The Vietnam War

Assignment #13 The Vietnam War

 Step 1: Watch Hearts and Minds online

 Step 2: Read The Impossible Victory from A Peoples History 

Step 3: Complete the Discussion Board Discussion Prompt: 

We weren’t on the wrong side,” a stricken Daniel Ellsberg confides, “We were the wrong side” Winner of the Academy Award for Best Documentary Film in 1974, Hearts and Minds still resonates as a cautionary tale against unquestioned military might abroad and virulent patriotism at home. The title comes from the now infamous speech by Lyndon Johnson in which the president declared that “ultimate victory will depend on the hearts and minds of the people who actually live out there.” Though Johnson was referring to the South Vietnamese, on whose behalf we fought Communist North Vietnam, Davis has taken Johnson’s challenge as his own. His film appeals to our most primitive emotions as well as our highest intellect, linking these seemingly competing faculties through visual juxtaposition. Without the aid of a narrator, the movie alternates be- tween eminent talking heads, stock footage, veteran testimony, and scarily, clips from corny Hollywood agitprop. It all forms a dense weave of sound and images that relies on us to connect the thematic dots. Though this is seldom an easy task given the film’s tendency to delay counterpoints and to short-circuit any obvious dramatic momentum, repeated viewings will help the movie’s general, if fitful, chronological  semblance to emerge.
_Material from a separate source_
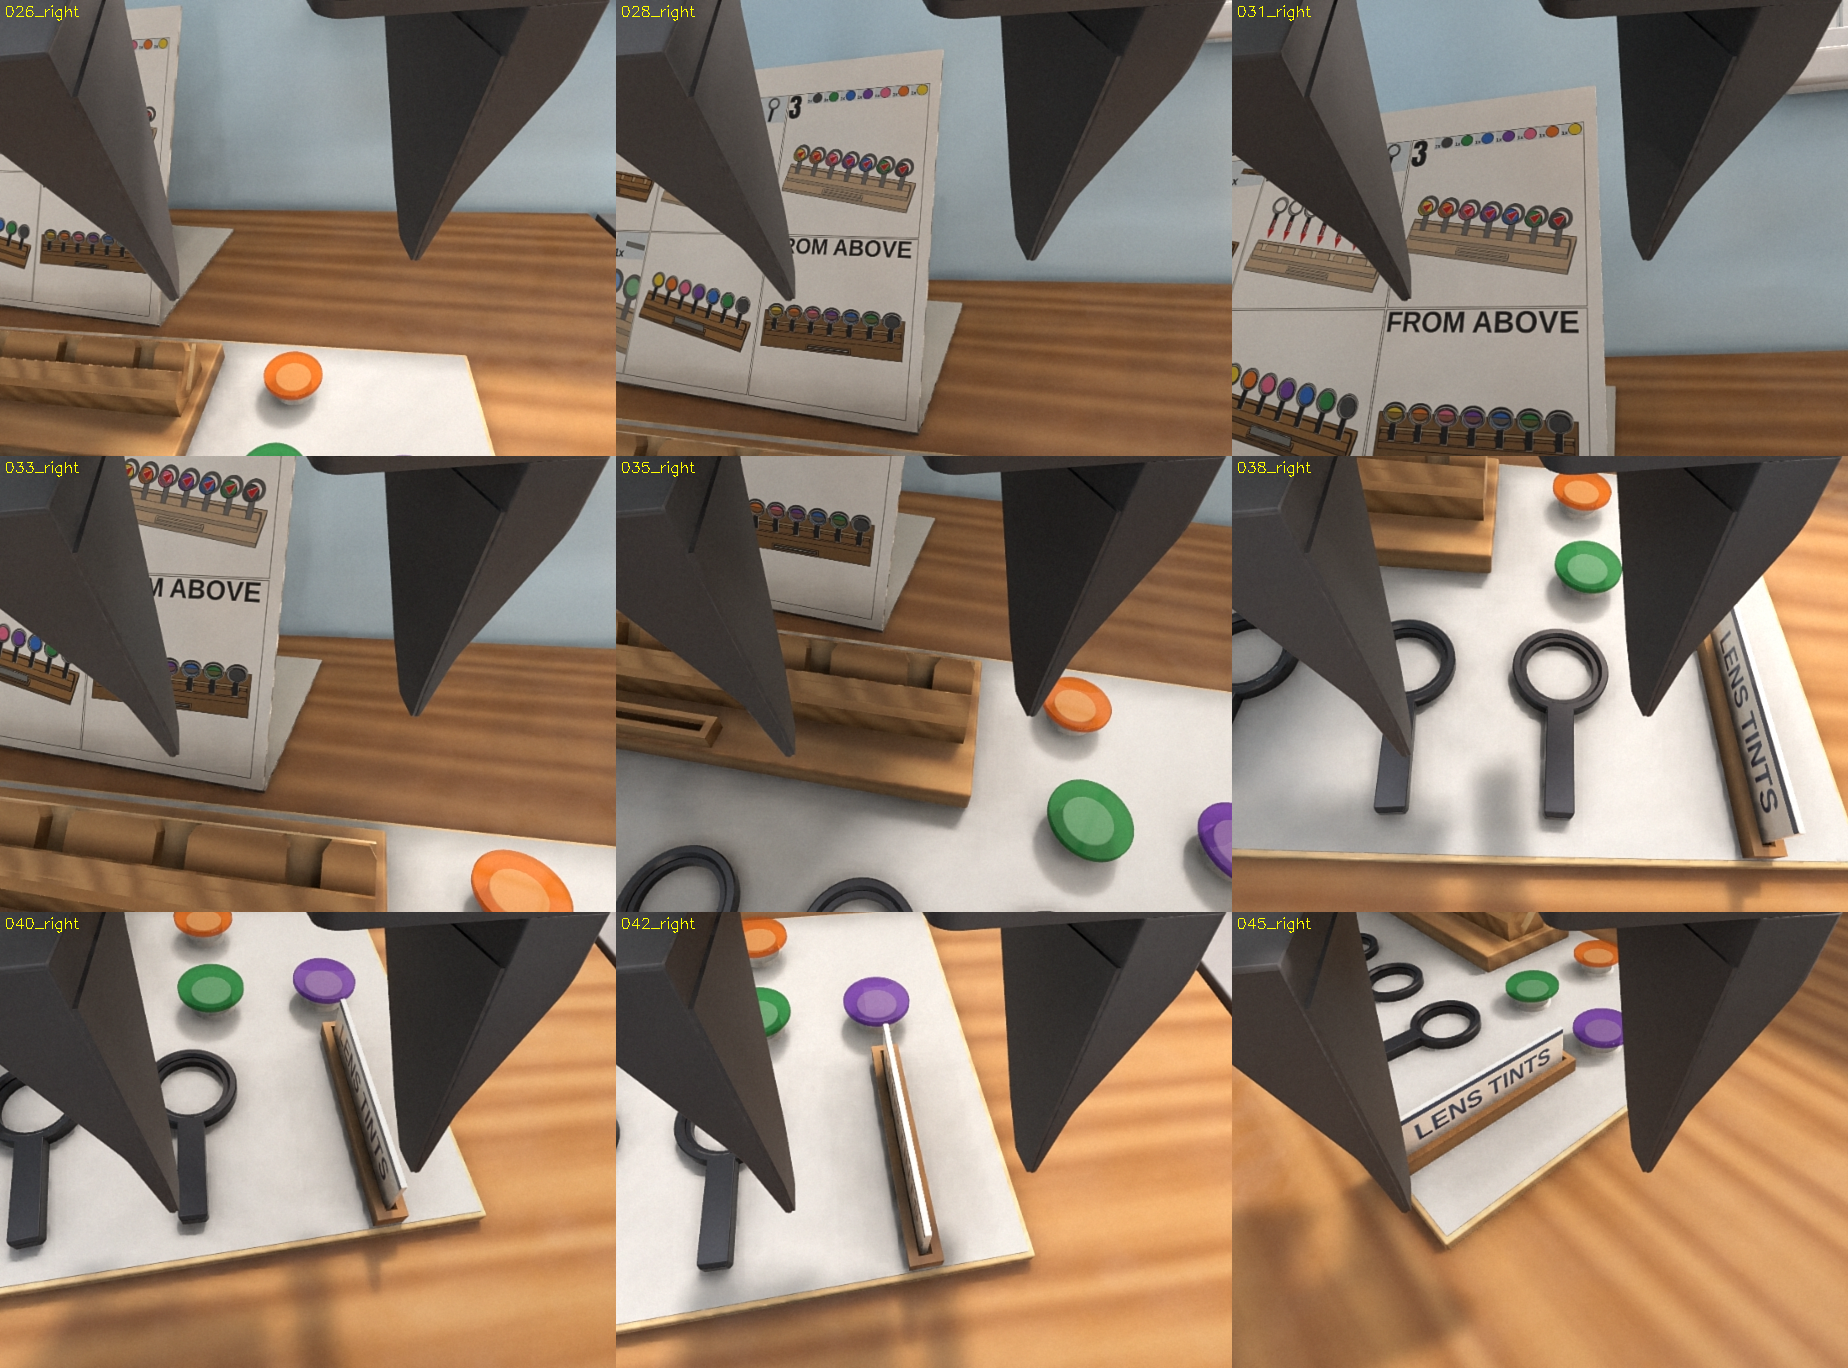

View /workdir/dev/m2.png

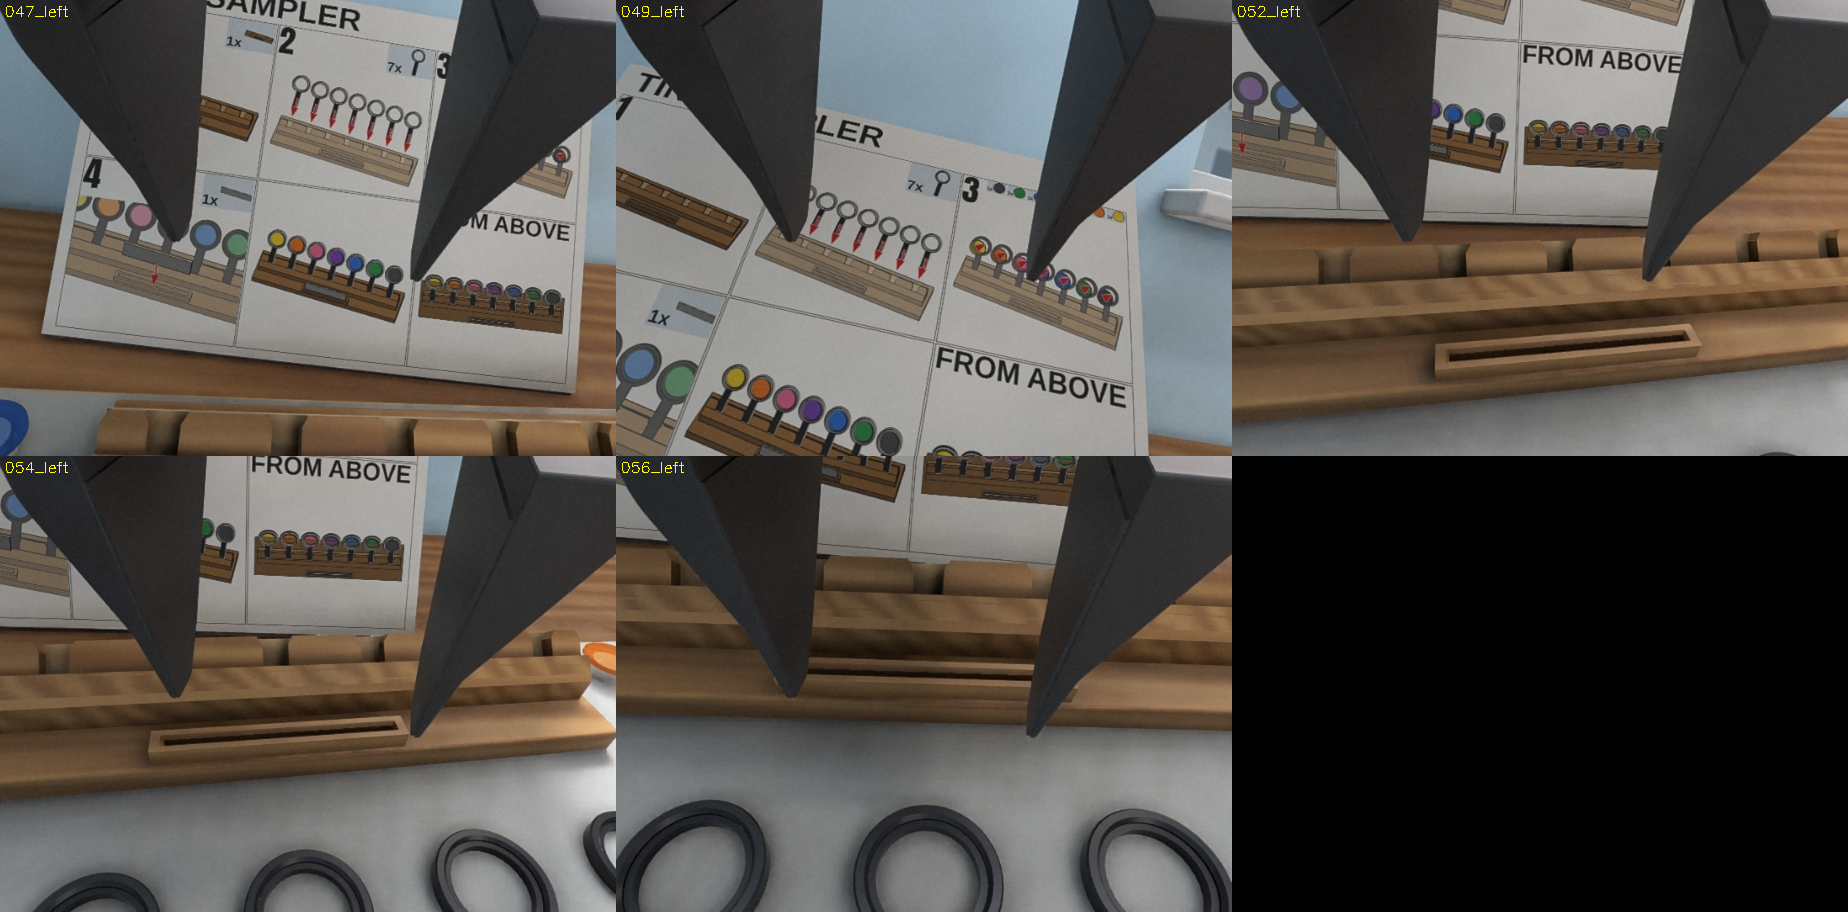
Pinpointing the origin of our involvement in Vietnam in the post-World War II belief that “we could control the future of the world,” Davis suggests that our policy of Communist containment spawned an altogether different and intractable monster at home, that is, the management of lies and cover-up emanating from the very top. (www.imagesjournal.com) After watching this film and completing your readings, what are your thoughts about the Vietnam War?